May we bring our best selves forward
As a retired Public Health physician, it has been a roller coaster few weeks of anxiety. I know I have been an annoyance to friends predicting an illness explosion rapidly heading our direction
Now that it is nearly here, I find myself cautiously relieved, and even hopeful.
Not that we won’t experience severe problems with illness in our community, but I believe we as a nation, state, and community are responding beyond my expectation to the precautions advised by public health experts, our governor, and responsible media.
Everyone by now is familiar with the hygiene advice. Social distancing has entered the vocabulary along with basic public health interventions of testing, contact tracing, isolation, and quarantine. We understand what it means to flatten the curve. What the impact of the pandemic is and will have on every aspect of our lives is beginning to unfold.
While we await virus testing and work on flattening the curve by staying home, it is time to turn our attention to, “What can I do?” I am seeing people looking to connect with neighbors to determine who is older and should stay home and may need help with errands, wondering how they can support families with young children when child care and schools are closed, and imagining how we will all take care of our own sick families and selves when that might occur. I am anticipating a great deal of creative response to our predicament.
I was recently impressed by a meeting of the Blue
Lake community regarding their neighborhood/community pods that connect small groups of households who now know and support each other and are better prepared to deal with disasters. I was about to try and pull together such a thing in my own community in April, but the pandemic has moved that timeline forward.
Nothing like a real event to motivate action.
When people in neighborhoods reach out and connect, there will be help with shopping and errands, sharing resources, and taking pressure off the greater system.

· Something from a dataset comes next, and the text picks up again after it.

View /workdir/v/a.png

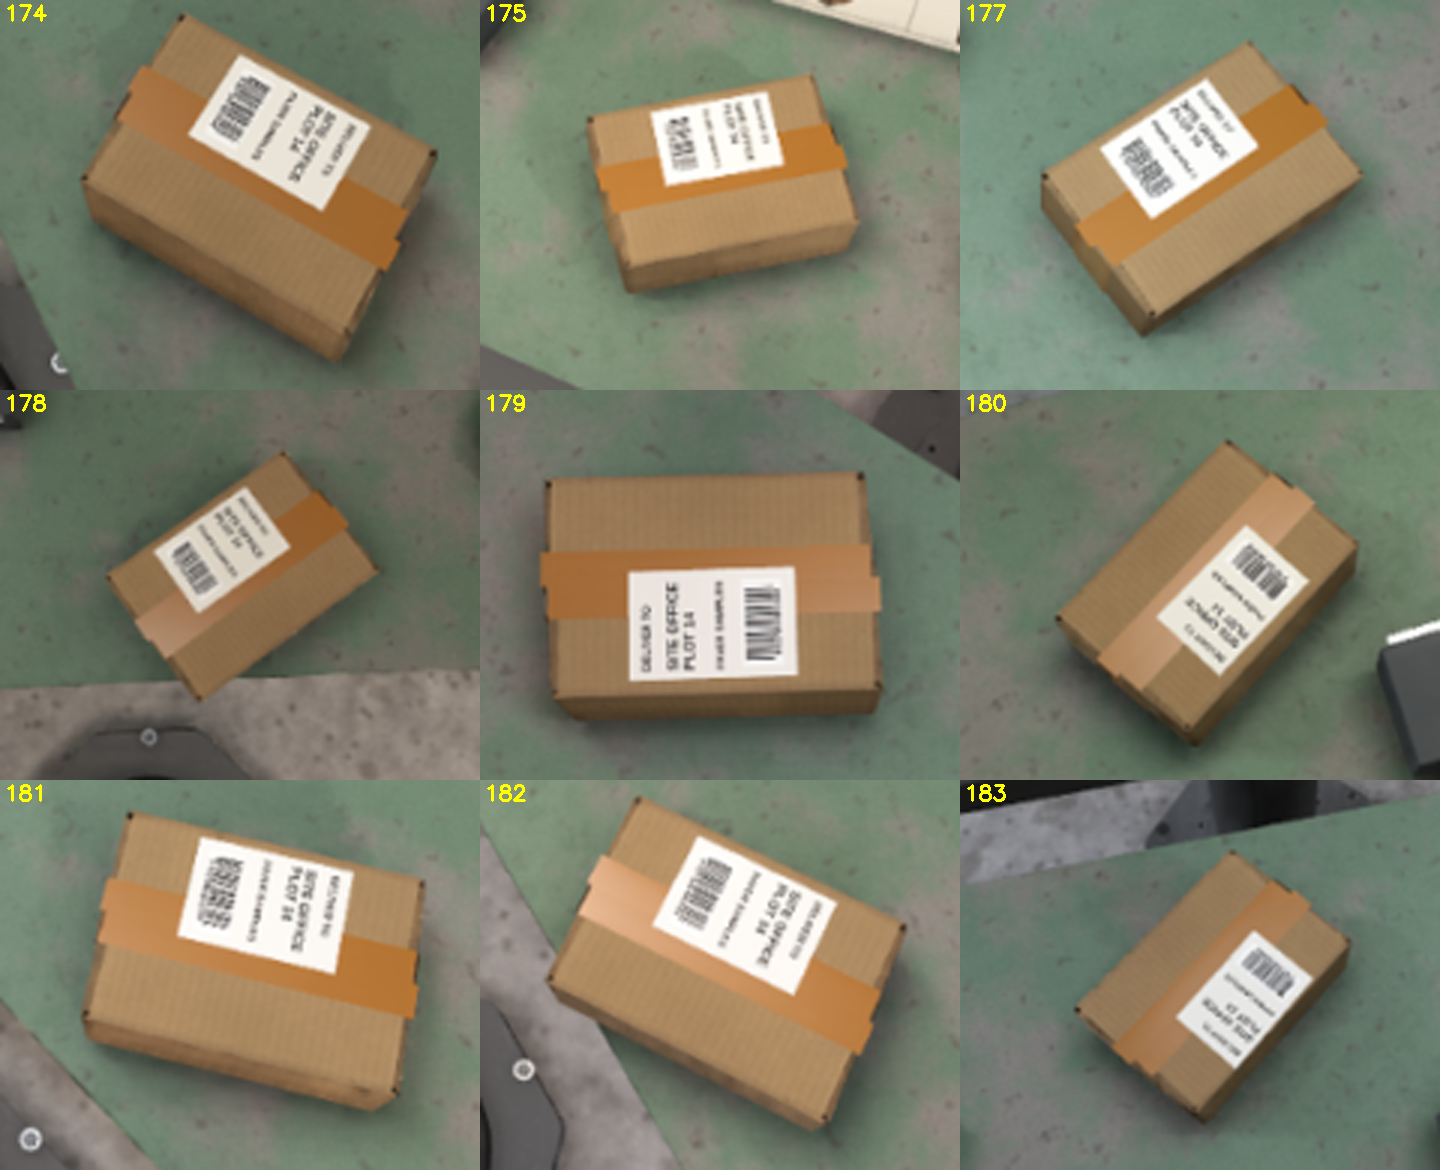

Our Public Health system has been badly broken and those remaining are working hard to protect us with meager resources.
We, the public, are the patient when it comes to public health, and to the degree that we are cooperative and helpful with each other we can make things better in difficult times.
I salute my Public Health heroes who when they do their prevention and containment job well will never have someone come up and say, “thank you for saving my life,” because you will never know which interventions kept you safe. Your neighbors may also be the ones who should be thanked.
Let’s hope that these trying times will bring our best selves forward, our shared ingeniousness in small measures will help us all adapt, and our love for humanity will guide us. We need each other now more than ever.
I am Rebecca Stauffer, MD, pediatrician, public health physician for 17 years and Humboldt State University Student Health and Counseling Director for seven years, now retired.